Tuesday, November 22, 2011

Yelling at the TV (or Internet)

Ever scream at the TV?  You watch something, particularly something on cable news and it frustrates and irritates you but you just can't bring yourself to change channels.  So instead you end up watching but yelling out contradiction opinion and profanities...

Many would admit they do this.  Now I am not sure if I am part of the majority, minority or the only one in the history of the universe, but I find myself doing the same when I read articles in the internet that infuriate me.  Of course, the expressions are more audibly muted but basically its the same intensity.

Thought I'd share one.. This is from Yahoo Finance and with the exception of comments by me which will be in parenthesis and blue font, the original article is un-modified)

"Like any investor, Bob Doll  (Who??  BTW, nice name- Something you are or something you do?)  is growing tired of the prolonged uncertainty and contagion risk (Aww, poor baby) that continues to flow out of Europe.  While the U.S. economy's ability to avoid getting sucked into a recession is heartening (hard to get sucked 'Into' a recession when you never left one), the frustrating part for him is that the European crisis is solvable. (Everything is solvable to a global Investor- throw more money and increase austerity on populace at same time- just do what you must so 'I' can make more profit)

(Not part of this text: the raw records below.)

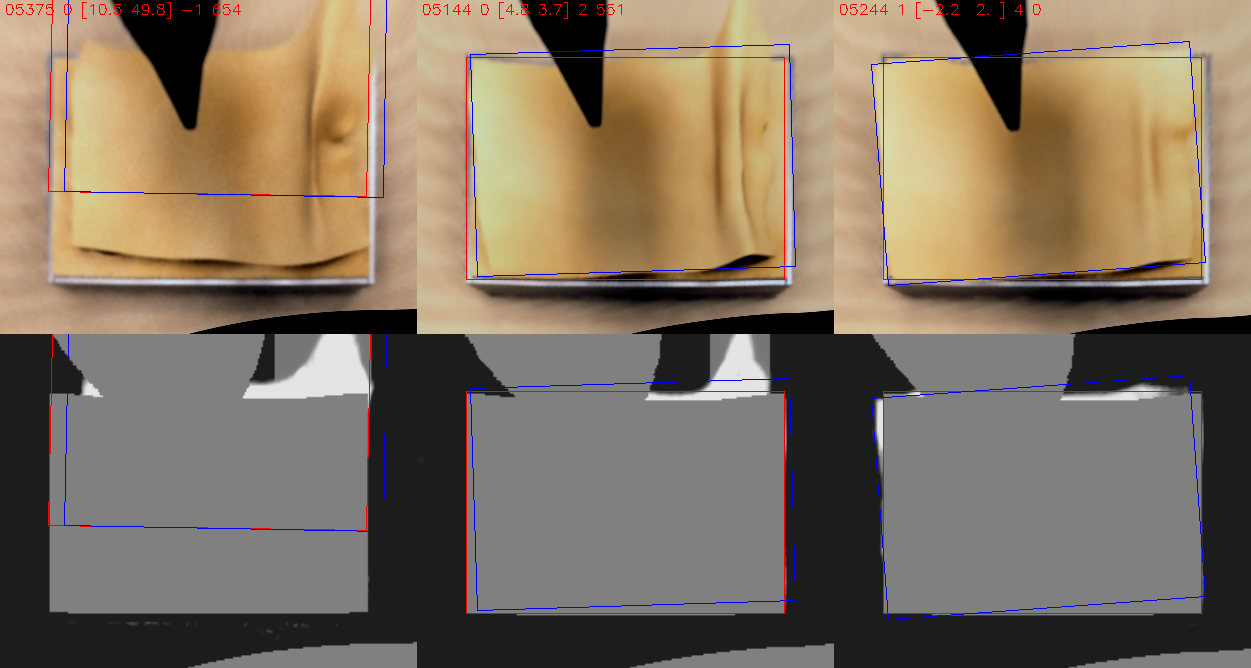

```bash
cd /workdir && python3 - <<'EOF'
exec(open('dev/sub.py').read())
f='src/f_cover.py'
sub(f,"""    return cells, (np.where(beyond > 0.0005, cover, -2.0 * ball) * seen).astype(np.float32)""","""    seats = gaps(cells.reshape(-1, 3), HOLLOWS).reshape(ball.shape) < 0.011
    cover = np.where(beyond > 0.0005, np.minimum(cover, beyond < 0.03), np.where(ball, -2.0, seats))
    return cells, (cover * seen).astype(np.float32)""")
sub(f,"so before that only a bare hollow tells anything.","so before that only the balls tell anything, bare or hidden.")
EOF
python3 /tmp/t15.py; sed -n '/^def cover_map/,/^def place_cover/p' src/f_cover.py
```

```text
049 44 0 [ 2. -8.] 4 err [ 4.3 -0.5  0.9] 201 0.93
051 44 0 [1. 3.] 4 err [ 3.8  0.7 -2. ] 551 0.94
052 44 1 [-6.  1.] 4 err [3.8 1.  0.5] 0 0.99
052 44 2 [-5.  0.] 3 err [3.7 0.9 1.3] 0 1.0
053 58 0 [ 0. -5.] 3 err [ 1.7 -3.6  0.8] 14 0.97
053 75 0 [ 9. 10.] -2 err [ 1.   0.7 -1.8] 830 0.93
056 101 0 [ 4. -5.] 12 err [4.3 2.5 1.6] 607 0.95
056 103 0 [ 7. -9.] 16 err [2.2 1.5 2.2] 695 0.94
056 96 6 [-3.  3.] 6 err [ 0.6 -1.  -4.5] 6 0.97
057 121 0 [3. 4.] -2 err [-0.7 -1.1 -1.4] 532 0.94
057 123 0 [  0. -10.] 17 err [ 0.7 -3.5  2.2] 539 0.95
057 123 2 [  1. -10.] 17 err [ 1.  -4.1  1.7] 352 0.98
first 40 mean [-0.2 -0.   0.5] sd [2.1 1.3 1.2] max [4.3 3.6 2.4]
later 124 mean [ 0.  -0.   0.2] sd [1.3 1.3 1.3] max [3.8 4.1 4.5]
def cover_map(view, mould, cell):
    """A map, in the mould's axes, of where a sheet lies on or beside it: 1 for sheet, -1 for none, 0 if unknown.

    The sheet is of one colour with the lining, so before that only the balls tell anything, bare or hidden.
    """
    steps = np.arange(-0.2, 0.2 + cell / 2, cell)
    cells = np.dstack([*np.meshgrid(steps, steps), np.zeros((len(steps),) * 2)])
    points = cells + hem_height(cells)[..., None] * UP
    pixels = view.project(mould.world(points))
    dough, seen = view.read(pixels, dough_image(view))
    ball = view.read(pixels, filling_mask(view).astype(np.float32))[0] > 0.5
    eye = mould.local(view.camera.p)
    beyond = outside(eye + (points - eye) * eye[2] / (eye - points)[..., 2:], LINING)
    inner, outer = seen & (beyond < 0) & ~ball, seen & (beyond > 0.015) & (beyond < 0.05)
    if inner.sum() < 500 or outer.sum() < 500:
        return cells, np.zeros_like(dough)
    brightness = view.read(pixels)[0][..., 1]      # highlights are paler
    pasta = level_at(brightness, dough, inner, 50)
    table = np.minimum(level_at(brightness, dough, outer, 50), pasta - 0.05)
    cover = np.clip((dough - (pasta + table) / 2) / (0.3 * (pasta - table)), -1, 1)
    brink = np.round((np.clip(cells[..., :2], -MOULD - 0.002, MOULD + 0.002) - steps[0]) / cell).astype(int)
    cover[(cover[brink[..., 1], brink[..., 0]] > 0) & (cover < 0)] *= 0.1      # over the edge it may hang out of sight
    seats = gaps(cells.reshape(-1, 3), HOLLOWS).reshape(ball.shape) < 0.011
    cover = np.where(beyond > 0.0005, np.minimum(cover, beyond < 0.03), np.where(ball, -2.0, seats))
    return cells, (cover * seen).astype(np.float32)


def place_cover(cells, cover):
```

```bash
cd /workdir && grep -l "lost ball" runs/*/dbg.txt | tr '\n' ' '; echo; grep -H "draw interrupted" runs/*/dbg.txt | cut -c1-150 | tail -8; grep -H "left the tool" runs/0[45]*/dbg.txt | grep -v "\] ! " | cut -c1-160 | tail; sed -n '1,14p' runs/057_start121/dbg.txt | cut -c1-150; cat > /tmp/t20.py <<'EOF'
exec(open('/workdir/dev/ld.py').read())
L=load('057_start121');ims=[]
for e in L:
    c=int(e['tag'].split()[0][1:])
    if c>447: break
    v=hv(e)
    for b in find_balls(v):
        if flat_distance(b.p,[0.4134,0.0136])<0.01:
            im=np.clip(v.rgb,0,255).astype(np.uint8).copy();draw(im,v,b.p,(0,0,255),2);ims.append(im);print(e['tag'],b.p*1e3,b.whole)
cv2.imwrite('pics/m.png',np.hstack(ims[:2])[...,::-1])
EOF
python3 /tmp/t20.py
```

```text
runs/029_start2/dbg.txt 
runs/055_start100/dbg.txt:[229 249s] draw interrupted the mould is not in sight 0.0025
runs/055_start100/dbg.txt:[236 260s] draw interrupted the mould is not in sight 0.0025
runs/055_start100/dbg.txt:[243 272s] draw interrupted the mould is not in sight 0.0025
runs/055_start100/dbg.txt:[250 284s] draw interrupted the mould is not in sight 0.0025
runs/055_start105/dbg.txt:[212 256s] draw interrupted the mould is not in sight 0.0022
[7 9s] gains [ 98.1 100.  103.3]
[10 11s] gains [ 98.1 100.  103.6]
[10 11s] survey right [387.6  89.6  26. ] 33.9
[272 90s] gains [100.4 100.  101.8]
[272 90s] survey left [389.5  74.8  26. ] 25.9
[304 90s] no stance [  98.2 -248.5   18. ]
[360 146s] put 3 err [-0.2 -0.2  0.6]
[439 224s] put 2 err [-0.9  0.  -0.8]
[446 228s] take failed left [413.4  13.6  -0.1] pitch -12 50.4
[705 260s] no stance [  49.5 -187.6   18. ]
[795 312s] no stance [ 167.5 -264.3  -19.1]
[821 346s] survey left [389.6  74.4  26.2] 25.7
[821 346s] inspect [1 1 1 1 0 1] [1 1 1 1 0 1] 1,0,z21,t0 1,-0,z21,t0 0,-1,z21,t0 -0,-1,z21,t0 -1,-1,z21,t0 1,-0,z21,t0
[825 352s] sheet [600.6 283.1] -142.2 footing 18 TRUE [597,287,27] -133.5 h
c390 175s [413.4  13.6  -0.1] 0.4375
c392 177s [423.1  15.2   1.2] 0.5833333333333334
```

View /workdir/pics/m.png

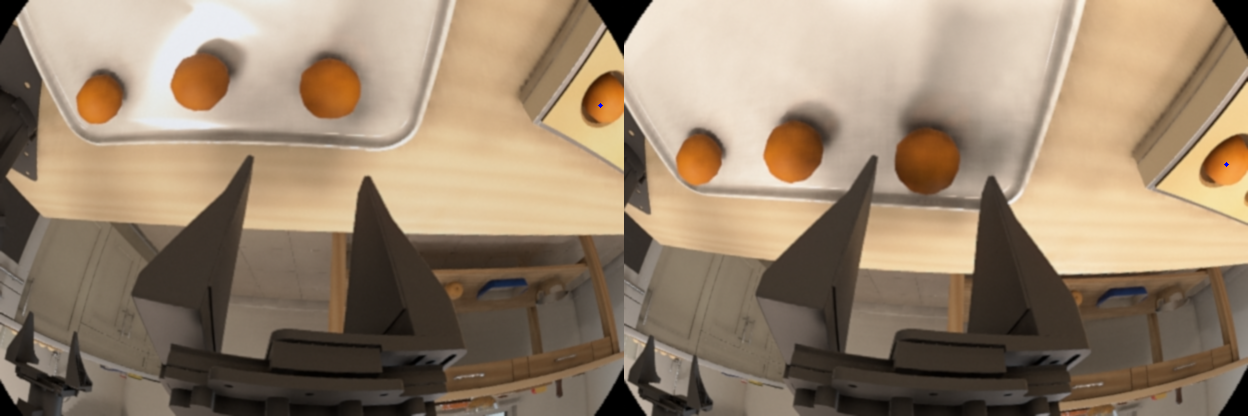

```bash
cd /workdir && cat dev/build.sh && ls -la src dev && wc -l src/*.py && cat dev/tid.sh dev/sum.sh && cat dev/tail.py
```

" "It's not a matter of economics and how many Euros it will take to solve the problem, it's 'Is there the political will to do it?'" (See, told ya-- just get the ECB to print more Euros to devalue currency to keep up with US and China).  He believes the longer leaders in Germany and the European Central Bank (otherwise known as Goldman Sachs' European branch) wait, the harder and more costly the ultimate fix will be. (More costly to whom?  If its to investors, then let it drag..)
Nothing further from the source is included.